Demikianlah beberapa ciri umum yang ada pada BJL, yang berbeda
sekali dengan yang terdapat di dalam BJB. Akan tetapi, perlu diingat bahwa
sekalipun berbeda dengan dialek lain, secara umum pemakai dialek lain
mampu memahami dialek ini. Buktinya di daerah-daerah pemakaian dialek
lain, seperti yang terlihat di Jawa Tengah dan Daerah Istimewa Yogyakarta,
orang dapat menikmati pertunjukan atau siaran sandiwara ludruk. Ini
membuktikan betapa tepatnya pendapat Meillet yang menyatakan bahwa ciri
utama dialek ialah “perbedaan dalam kesatuan, dan kesatuan dalam
perbedaan” (Ayatrohaedi, 1979: 2).
D. SIMPULAN
Berdasarkan uraian di atas dapat disimpulkan sebagai berikut:
1) Penutur-penutur BJL kebanyakan menggunakan ragam ngoko. Kalaupun
digunakan ragam krama, mereka memakai ragam krama desa.
2) Terdapat pemakaian kosa kata tertentu seperti: yakapa, mene, dan arek yang
membedakannya dengan pemakaian kosa kata di dalam BJ dialek Sala Yogya.
3) Untuk menyangatkan maksud, di dalam BJL dilakukan penambahan fonem
/w/, /u/, atau /uw/ pada kata sifat.
4) Untuk menegaskan pertanyaan, di dalam BJL ada kecenderungan untuk
menambahkan fonem /a/ di belakang kata-kata tertentu seperti rika menjadi
rikaa dan bapakmu menjadi bapakmua.
5) Di dalam BJL terdapat pemakaian bentuk baur BJ-BI seperti perhatekna dan
nyurahna.
20
DAFTAR PUSTAKA
Ayatrohaedi. 1979. Dialektologi Sebuah Pengantar.
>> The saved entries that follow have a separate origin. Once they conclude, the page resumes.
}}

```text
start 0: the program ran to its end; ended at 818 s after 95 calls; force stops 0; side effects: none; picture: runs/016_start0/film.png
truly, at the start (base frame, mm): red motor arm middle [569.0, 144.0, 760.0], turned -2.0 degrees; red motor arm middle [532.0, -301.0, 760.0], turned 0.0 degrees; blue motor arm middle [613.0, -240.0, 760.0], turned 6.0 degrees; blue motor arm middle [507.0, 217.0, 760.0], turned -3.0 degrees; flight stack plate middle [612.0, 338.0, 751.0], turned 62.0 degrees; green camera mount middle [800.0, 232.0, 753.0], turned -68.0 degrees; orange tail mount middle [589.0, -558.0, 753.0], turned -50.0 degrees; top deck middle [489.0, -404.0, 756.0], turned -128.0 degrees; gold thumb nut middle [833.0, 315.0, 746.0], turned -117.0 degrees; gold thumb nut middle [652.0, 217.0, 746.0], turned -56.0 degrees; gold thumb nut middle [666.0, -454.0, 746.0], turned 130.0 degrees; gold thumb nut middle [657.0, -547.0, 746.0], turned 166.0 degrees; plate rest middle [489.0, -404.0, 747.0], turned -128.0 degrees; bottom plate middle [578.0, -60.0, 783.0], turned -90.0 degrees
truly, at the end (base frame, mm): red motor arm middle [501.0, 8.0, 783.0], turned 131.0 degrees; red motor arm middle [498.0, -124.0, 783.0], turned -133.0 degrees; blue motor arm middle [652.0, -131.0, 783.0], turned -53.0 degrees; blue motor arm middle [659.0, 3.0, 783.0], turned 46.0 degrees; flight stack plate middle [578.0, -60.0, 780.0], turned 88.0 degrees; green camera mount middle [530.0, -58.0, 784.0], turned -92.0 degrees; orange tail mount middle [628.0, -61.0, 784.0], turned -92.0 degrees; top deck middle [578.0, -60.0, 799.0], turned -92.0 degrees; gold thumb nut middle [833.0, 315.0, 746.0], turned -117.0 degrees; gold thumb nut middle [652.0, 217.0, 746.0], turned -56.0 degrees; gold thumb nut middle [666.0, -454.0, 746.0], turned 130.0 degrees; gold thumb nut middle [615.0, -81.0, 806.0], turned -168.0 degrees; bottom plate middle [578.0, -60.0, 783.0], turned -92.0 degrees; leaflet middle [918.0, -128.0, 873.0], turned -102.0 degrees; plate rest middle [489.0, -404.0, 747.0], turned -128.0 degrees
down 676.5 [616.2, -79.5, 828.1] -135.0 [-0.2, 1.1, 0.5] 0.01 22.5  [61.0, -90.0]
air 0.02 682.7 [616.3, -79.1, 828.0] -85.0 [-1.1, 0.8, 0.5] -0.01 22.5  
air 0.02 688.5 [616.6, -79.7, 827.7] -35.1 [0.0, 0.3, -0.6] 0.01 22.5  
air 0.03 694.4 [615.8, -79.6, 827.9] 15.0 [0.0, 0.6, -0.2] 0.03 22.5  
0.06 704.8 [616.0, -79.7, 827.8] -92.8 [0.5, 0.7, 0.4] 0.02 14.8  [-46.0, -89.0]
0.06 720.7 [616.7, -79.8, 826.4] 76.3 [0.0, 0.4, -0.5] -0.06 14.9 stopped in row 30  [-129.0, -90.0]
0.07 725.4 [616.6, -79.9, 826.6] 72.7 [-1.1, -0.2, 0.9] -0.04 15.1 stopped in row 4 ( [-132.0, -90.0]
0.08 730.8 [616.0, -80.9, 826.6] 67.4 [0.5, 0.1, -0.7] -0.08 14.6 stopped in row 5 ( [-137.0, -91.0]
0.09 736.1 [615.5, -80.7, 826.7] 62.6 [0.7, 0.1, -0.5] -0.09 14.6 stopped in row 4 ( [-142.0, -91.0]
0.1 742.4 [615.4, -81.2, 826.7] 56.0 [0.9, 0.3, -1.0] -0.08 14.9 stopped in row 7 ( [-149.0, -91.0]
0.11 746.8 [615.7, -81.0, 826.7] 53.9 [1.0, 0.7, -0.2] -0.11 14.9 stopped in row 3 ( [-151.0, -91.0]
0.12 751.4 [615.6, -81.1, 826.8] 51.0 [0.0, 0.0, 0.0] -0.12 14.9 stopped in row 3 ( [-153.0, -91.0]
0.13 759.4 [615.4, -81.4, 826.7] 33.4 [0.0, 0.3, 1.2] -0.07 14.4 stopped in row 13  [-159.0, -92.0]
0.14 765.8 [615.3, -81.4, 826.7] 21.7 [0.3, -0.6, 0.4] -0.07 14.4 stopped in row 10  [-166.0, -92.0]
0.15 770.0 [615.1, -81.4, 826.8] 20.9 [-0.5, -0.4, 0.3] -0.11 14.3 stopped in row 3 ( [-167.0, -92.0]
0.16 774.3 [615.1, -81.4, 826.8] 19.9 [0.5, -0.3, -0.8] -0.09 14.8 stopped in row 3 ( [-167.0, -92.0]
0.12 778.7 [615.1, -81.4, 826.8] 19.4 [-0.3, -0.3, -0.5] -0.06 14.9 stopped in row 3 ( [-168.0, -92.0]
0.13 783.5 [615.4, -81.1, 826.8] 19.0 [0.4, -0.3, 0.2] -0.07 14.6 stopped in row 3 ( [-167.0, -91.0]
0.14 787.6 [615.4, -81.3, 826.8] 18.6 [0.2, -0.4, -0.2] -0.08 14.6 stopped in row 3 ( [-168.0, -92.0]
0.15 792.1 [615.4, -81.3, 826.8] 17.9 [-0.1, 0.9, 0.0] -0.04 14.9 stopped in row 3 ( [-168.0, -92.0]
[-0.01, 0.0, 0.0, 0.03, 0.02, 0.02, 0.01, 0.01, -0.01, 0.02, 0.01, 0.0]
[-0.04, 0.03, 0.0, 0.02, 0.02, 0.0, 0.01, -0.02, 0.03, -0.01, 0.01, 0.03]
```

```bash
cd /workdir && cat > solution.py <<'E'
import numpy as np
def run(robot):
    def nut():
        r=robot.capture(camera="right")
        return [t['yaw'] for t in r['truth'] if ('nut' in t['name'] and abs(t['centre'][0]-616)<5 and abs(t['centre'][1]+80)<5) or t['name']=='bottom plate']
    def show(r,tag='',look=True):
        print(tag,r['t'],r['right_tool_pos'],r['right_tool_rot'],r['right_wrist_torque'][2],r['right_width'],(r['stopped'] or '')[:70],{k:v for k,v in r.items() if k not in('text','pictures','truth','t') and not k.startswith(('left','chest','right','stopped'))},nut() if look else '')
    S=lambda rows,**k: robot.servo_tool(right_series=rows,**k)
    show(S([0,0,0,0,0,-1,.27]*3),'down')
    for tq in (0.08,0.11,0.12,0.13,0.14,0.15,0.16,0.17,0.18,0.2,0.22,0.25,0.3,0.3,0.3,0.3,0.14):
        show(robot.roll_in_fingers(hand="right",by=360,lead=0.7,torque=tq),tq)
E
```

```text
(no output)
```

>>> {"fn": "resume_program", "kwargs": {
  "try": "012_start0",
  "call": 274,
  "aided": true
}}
Jakarta: Pusat Pembinaan dan
Pengembangan Bahasa Departemen Pendidikan dan Kebudayaan.
Kusuma, I Gusti Ananda. 1956. Kamus Bali-Indonesia. Denpasar Bali: Penerbit
Pustaka Balimas.
Poerwadarminta, W.J.S. 1939. Baoesastra Djawa. Groningen, Batavia: J.B.
Wolters Uitgivers Maatschappij N.V.
Suharno, Ignatius. 1974. Grammatical and Communicative Aspects of Javanese
(disertasi). Georgetown University Graduate School.
Wojowasito, Suwojo. 1970. Kamus Bahasa Jawa Kuno (Bahasa Kawi)-Bahasa
Indonesia. Malang: Lembaga Penerbitan FPBS IKIP Malang.